Another wet day. Five emergency calls, one purple plus, one conveyed, one time-waster and the others required an ambulance.
My first call was to a 55 year-old female with 'no heart beat', given as suspended by Control. There was already a crew on scene but they always send a few of us to a job like this. There is little doubt that it will be as given when the combination of caller description and CAD scripts match up - no ambiguity.
I arrived and pressed the entry button for the flats. A few seconds later I was buzzed in by a crying female. I entered the lift and when I got out I could hear her wailing from all the way down the corridor. All of the neighbours must have been aware of her crisis too.

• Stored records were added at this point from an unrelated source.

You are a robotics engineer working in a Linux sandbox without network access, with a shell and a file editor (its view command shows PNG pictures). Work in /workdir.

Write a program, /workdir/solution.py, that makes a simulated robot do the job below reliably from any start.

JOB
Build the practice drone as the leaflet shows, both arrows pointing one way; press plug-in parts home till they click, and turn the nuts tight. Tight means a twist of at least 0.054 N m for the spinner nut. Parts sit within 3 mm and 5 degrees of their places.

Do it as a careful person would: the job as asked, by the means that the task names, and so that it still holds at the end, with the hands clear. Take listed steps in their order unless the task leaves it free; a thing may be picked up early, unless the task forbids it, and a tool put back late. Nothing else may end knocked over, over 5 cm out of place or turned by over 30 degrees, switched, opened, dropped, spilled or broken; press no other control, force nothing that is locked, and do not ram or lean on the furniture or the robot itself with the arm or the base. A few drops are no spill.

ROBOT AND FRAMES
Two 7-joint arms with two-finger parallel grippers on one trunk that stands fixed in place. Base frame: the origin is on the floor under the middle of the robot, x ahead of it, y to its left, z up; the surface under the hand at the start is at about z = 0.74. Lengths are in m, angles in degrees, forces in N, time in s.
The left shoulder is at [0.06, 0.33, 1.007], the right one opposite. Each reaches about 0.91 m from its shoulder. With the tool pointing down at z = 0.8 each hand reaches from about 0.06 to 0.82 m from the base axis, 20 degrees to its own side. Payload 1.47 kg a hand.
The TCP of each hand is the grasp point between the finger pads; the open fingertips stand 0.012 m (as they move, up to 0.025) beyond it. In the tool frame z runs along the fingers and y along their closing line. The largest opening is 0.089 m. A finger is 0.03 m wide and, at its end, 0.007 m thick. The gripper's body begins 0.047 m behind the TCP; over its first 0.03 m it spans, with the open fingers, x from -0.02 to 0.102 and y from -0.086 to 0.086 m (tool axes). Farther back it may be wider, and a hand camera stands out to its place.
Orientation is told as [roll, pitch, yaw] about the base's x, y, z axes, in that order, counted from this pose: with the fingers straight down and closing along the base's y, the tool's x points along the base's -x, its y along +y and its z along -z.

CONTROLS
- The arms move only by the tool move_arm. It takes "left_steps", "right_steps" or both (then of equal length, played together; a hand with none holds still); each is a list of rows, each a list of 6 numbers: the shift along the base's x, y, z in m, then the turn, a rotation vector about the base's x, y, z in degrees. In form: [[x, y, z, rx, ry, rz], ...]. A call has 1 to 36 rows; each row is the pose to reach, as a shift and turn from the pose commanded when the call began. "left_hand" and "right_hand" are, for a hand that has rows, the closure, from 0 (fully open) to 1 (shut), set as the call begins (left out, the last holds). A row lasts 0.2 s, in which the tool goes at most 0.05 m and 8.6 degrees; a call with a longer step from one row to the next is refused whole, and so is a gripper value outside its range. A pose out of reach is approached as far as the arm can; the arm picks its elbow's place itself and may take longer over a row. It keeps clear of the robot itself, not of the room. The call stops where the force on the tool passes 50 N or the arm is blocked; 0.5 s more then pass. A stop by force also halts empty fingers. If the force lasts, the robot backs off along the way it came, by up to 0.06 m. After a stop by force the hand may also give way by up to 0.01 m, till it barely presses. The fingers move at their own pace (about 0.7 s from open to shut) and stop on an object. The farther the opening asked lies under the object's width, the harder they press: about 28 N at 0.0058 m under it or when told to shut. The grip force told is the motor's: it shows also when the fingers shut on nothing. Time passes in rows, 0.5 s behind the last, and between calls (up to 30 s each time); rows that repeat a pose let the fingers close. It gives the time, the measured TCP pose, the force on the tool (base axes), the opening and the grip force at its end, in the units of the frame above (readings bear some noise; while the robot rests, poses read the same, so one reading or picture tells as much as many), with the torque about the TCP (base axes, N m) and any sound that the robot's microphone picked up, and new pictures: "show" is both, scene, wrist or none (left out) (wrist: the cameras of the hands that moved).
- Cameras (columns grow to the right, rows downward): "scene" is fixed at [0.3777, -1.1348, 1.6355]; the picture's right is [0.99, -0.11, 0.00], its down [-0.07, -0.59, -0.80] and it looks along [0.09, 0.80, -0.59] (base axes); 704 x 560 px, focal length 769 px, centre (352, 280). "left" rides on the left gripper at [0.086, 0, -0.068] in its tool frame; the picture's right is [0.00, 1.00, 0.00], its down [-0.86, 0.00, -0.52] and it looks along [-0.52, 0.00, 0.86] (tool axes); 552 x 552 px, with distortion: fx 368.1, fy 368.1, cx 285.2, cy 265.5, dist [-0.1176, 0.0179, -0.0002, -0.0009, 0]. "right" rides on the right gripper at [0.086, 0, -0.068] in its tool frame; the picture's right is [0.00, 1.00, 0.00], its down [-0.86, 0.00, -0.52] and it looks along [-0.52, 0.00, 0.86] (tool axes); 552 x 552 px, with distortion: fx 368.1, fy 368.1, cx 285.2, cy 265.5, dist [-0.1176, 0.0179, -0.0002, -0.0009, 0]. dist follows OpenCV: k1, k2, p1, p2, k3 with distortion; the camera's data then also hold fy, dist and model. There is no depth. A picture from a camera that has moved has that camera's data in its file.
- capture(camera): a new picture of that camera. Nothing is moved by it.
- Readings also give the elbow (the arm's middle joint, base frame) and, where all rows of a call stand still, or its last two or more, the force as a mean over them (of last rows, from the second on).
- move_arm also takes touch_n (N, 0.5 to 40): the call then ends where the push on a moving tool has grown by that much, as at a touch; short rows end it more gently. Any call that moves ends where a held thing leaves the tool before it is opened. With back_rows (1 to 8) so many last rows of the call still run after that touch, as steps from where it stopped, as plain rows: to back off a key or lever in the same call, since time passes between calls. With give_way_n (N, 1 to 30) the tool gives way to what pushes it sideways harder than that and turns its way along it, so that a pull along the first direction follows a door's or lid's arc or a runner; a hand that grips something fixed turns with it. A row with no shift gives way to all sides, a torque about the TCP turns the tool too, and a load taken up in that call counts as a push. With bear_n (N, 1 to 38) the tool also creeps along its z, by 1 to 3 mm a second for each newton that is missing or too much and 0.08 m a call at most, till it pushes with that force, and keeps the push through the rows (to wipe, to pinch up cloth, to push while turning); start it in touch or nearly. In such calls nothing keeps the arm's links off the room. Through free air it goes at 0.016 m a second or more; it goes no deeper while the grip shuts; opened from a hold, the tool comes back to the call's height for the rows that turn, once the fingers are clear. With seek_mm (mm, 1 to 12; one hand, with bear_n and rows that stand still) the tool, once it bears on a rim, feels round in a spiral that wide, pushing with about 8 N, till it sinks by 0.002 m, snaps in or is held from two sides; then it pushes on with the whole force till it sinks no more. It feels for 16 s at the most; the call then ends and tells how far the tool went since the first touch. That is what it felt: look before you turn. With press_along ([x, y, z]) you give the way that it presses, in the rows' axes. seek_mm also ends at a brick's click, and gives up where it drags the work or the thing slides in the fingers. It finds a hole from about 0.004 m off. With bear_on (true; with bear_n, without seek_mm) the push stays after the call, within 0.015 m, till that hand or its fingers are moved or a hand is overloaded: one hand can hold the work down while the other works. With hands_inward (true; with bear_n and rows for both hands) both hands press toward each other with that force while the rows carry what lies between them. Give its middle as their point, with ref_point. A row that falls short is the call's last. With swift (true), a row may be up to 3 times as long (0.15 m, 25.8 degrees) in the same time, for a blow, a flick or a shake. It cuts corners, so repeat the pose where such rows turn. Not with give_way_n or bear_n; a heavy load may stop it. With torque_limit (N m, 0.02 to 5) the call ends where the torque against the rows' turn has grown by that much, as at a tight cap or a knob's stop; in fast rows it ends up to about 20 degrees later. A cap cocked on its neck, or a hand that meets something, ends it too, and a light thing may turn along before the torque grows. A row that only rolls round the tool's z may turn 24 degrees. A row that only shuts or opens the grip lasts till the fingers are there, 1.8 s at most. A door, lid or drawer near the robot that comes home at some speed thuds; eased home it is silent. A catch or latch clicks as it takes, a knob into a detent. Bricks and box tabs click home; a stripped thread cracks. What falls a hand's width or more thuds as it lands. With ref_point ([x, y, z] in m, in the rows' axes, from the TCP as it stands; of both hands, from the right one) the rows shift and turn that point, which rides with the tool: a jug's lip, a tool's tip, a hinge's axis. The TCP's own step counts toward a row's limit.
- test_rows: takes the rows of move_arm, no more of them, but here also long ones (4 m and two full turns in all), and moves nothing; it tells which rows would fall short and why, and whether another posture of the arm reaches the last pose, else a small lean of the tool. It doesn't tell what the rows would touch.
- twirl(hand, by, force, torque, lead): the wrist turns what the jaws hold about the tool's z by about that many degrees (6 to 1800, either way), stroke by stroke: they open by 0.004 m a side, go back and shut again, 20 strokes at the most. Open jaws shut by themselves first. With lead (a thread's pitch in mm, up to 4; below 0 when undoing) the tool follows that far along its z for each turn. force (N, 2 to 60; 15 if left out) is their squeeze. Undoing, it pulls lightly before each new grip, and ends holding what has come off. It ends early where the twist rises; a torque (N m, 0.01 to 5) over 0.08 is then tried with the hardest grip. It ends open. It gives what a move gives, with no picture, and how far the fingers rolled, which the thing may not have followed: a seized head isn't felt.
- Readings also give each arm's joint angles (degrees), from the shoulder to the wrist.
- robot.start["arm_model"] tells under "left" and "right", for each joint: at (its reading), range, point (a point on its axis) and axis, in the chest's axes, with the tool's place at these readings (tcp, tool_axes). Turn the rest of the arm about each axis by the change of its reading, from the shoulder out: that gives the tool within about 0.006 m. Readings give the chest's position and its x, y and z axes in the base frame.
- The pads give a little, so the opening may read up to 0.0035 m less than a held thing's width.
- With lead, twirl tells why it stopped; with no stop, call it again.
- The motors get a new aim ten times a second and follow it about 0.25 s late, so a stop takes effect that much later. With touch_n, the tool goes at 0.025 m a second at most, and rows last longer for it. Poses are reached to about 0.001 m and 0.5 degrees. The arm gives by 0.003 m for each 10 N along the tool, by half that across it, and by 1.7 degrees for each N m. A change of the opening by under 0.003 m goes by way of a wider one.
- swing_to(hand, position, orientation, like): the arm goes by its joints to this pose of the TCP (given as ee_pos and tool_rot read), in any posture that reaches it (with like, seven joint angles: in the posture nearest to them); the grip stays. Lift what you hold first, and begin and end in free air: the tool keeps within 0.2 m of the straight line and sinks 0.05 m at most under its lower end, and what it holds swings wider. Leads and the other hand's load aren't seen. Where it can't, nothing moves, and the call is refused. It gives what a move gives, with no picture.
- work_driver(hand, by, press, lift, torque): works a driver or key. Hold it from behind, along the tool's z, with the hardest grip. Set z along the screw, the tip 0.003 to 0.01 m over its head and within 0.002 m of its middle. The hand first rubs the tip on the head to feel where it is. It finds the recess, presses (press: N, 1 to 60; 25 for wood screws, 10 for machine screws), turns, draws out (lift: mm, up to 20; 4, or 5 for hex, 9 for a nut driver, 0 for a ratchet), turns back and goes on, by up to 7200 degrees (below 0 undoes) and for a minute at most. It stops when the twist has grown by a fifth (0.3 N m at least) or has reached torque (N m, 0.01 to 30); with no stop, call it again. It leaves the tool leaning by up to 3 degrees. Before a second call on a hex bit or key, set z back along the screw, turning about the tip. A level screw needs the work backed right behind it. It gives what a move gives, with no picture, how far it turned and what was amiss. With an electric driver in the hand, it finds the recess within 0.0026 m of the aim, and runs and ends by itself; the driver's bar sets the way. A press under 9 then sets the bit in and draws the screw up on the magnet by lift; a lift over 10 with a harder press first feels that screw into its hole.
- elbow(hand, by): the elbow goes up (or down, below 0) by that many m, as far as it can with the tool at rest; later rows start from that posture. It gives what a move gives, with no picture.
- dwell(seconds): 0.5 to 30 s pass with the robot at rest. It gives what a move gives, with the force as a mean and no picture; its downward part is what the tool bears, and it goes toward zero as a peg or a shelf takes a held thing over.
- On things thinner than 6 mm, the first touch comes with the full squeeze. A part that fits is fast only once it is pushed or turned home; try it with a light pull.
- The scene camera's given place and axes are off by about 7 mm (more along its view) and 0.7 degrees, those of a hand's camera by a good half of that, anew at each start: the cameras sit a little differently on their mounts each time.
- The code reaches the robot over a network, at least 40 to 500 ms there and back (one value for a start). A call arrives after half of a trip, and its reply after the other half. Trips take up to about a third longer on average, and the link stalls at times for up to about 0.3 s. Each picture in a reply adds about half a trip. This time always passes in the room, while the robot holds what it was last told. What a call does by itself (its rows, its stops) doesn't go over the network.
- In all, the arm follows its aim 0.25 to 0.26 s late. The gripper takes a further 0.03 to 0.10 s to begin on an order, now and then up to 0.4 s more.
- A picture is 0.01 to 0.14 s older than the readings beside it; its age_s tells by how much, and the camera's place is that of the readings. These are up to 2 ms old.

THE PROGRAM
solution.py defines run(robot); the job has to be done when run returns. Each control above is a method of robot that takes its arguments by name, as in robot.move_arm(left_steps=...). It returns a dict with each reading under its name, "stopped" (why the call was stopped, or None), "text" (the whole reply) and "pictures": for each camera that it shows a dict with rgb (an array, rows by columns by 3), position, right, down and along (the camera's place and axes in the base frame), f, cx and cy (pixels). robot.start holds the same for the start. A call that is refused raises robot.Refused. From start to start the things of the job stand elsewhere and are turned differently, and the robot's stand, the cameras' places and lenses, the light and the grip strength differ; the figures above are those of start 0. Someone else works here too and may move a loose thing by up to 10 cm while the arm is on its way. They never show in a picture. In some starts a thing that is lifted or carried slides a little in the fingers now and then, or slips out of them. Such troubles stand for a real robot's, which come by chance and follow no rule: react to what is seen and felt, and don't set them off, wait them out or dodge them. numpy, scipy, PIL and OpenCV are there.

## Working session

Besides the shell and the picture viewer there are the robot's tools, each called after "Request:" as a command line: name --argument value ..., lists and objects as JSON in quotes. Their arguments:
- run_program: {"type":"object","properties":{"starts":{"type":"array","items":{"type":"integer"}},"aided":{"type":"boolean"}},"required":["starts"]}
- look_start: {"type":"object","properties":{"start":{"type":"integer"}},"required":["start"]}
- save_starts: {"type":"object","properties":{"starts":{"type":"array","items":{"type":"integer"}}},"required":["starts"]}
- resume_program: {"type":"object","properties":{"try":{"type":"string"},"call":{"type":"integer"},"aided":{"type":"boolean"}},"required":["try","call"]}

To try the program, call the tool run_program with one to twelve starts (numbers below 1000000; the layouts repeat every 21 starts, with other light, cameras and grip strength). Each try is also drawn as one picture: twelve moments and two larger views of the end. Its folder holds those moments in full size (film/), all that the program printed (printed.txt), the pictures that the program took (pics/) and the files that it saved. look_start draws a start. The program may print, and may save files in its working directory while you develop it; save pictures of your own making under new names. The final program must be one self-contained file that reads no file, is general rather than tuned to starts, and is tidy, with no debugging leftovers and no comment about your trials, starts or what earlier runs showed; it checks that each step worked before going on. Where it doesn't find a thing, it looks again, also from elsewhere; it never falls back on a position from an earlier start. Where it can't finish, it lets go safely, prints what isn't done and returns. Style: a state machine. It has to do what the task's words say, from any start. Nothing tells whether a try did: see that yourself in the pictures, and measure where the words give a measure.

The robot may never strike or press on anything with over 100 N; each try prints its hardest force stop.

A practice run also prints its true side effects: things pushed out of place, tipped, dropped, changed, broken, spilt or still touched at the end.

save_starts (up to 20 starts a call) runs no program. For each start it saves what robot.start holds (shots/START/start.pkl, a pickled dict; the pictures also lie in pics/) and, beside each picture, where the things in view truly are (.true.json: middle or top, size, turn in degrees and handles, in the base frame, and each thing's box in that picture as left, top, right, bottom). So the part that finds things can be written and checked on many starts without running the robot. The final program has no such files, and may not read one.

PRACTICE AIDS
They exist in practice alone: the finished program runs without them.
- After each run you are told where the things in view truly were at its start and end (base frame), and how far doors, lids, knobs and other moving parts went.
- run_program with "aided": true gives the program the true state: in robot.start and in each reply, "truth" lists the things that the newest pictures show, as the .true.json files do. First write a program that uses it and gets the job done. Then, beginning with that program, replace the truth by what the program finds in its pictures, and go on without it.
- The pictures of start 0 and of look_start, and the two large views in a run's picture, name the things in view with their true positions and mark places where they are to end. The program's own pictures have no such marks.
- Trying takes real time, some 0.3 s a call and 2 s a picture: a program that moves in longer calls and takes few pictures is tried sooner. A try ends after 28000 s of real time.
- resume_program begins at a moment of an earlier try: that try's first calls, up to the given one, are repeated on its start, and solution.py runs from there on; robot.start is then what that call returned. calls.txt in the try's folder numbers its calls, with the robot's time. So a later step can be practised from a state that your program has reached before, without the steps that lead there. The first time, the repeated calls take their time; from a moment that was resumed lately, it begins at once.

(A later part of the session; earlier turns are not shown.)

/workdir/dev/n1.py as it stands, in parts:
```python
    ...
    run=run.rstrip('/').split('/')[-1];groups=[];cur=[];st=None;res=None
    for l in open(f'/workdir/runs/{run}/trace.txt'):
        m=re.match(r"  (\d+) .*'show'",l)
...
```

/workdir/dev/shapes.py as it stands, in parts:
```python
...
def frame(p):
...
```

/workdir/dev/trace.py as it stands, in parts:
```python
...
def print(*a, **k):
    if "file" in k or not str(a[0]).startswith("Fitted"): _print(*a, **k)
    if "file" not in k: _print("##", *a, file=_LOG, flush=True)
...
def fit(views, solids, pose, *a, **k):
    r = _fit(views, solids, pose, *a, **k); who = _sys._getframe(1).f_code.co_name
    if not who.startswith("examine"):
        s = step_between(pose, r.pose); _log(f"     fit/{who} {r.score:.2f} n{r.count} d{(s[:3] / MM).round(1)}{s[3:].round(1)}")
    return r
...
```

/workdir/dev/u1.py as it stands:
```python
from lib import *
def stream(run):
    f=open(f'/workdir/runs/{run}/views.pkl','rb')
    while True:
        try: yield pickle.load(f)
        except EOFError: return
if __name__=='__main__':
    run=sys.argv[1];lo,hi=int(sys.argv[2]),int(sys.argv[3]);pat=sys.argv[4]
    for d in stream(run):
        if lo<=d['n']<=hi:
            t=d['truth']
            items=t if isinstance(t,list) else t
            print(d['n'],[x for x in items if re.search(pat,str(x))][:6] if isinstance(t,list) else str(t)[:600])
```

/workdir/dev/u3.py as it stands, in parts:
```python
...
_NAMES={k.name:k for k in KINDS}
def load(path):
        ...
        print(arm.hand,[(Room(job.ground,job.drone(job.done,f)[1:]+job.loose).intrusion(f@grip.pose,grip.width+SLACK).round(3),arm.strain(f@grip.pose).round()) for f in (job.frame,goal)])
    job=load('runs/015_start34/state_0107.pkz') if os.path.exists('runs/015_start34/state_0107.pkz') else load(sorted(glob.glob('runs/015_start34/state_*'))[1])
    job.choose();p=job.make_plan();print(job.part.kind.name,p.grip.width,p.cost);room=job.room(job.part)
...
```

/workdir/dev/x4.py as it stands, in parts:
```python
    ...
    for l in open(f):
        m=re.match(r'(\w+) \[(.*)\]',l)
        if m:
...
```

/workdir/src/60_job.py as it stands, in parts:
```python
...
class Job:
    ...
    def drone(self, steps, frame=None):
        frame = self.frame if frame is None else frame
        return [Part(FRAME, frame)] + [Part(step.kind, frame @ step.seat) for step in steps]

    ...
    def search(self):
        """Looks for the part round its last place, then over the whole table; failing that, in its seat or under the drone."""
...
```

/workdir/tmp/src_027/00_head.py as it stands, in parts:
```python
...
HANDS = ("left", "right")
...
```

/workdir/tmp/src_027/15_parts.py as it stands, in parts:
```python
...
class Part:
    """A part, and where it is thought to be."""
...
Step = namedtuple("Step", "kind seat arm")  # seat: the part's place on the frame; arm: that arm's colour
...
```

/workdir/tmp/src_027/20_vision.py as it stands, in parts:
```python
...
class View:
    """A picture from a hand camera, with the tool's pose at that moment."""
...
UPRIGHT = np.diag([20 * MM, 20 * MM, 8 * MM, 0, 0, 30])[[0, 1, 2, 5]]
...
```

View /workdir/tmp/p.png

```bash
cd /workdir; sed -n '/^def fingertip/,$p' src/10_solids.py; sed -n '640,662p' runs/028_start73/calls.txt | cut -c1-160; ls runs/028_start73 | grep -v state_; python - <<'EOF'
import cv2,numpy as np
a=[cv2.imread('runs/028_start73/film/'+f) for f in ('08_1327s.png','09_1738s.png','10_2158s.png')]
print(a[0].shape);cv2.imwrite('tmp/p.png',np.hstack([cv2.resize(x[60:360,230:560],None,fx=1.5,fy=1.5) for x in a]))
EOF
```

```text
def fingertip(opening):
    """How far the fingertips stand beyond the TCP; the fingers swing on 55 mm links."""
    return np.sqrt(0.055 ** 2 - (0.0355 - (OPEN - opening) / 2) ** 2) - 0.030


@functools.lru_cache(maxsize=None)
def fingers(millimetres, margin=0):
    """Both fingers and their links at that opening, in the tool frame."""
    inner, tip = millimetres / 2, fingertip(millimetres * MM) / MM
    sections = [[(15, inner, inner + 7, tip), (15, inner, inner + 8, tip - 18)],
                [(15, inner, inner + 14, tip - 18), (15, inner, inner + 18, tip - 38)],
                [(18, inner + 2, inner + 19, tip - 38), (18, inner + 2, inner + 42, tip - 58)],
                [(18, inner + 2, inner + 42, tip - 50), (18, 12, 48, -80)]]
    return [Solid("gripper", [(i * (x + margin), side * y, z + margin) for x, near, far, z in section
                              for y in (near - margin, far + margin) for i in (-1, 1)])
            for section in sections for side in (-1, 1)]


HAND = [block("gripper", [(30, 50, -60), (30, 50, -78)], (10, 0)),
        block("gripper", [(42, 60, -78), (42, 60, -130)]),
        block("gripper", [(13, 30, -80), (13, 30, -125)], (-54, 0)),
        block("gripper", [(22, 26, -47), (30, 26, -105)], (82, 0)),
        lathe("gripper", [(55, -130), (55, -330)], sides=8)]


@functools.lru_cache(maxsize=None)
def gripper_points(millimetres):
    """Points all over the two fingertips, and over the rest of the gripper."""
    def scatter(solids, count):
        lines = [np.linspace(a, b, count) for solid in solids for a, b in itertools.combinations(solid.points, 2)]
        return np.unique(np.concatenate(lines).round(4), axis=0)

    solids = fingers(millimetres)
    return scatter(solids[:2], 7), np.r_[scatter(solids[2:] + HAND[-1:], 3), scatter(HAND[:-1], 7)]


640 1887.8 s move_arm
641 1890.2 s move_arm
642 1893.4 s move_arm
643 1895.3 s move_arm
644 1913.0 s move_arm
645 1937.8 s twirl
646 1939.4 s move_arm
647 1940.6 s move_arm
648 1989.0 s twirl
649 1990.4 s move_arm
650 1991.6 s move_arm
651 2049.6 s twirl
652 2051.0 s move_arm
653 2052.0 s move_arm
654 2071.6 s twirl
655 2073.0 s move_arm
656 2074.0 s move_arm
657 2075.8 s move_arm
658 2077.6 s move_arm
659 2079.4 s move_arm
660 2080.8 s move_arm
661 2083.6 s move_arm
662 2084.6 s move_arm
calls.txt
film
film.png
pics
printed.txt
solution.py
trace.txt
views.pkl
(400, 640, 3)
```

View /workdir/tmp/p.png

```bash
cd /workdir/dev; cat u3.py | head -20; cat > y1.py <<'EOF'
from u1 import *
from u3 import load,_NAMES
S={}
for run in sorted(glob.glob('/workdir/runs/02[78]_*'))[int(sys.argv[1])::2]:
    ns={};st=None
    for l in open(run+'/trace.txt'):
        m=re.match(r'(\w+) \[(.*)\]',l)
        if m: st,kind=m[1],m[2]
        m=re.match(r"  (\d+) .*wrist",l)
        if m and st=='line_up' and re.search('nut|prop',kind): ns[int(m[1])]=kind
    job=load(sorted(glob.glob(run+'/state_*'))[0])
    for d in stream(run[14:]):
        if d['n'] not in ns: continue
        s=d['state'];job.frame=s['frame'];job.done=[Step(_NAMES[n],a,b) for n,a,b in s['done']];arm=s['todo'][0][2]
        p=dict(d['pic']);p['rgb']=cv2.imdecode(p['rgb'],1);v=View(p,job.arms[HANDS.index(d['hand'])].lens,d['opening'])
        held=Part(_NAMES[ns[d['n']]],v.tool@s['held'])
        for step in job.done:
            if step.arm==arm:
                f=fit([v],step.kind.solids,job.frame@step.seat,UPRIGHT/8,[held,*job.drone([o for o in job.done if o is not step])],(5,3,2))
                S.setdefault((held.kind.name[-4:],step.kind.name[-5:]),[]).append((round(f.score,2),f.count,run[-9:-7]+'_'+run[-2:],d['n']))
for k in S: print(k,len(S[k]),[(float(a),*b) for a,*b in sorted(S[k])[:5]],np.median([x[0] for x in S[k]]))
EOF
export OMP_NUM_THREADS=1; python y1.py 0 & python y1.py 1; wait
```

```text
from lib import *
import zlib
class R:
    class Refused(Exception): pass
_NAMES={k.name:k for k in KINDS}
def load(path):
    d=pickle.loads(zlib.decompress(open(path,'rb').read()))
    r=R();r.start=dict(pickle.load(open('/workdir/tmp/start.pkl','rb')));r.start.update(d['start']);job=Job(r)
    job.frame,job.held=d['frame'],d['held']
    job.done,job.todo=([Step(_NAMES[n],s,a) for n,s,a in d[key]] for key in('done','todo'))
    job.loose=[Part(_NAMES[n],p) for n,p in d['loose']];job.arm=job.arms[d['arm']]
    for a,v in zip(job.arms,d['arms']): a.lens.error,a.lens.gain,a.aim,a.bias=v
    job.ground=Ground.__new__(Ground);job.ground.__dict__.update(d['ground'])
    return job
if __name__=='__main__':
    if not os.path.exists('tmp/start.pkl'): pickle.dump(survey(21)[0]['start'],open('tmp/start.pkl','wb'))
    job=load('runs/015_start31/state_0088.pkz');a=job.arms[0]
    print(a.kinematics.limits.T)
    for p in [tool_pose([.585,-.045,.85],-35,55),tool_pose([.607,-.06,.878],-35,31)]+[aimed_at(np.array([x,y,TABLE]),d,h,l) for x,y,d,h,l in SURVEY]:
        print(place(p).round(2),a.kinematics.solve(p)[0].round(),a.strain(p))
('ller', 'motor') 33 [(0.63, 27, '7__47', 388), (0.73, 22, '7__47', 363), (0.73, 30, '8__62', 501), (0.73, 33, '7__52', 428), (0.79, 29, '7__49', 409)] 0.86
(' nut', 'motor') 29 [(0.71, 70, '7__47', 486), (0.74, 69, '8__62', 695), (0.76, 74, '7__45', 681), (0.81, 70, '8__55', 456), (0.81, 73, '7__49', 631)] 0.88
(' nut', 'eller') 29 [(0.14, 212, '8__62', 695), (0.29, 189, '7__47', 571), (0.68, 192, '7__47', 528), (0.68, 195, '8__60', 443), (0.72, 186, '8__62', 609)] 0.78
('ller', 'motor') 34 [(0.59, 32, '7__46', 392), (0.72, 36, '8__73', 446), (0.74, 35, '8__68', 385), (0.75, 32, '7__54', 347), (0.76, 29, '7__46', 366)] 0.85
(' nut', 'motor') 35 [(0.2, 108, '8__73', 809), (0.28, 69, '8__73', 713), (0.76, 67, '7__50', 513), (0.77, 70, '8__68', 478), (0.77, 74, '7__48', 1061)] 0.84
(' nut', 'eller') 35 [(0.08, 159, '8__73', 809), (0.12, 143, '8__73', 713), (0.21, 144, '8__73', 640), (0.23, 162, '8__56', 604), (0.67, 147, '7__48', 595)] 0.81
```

I was let into the flat by one of the crew who guided me upstairs. The paramedic was downstairs with the crying woman, so I knew that nothing was being done for the patient. When I got to the bedroom, I saw that the lady lying on the floor had been dead for some time, probably since the night before - nothing could be done.
I went downstairs and joined the crew who were consoling the young woman. This was the daughter of the deceased and she was completely beside herself with grief. She kept saying, over and over again, that her mother must have been crying out for her in the night but that she hadn't heard and had slept right through her death. She had gone to wake her mum up this morning and had found her - stiff, discoloured and with her mouth and eyes wide open. This had given her the impression that her mother must have been crying out as she died. This isn't necessarily true. The last few breaths taken by a dying person are usually taken after consciousness has slipped away - they are the body's desperate responses to a drop in oxygen levels and are nervous reflexes. If the last muscular reflex leaves the mouth open, then it will seem as if the person has screamed.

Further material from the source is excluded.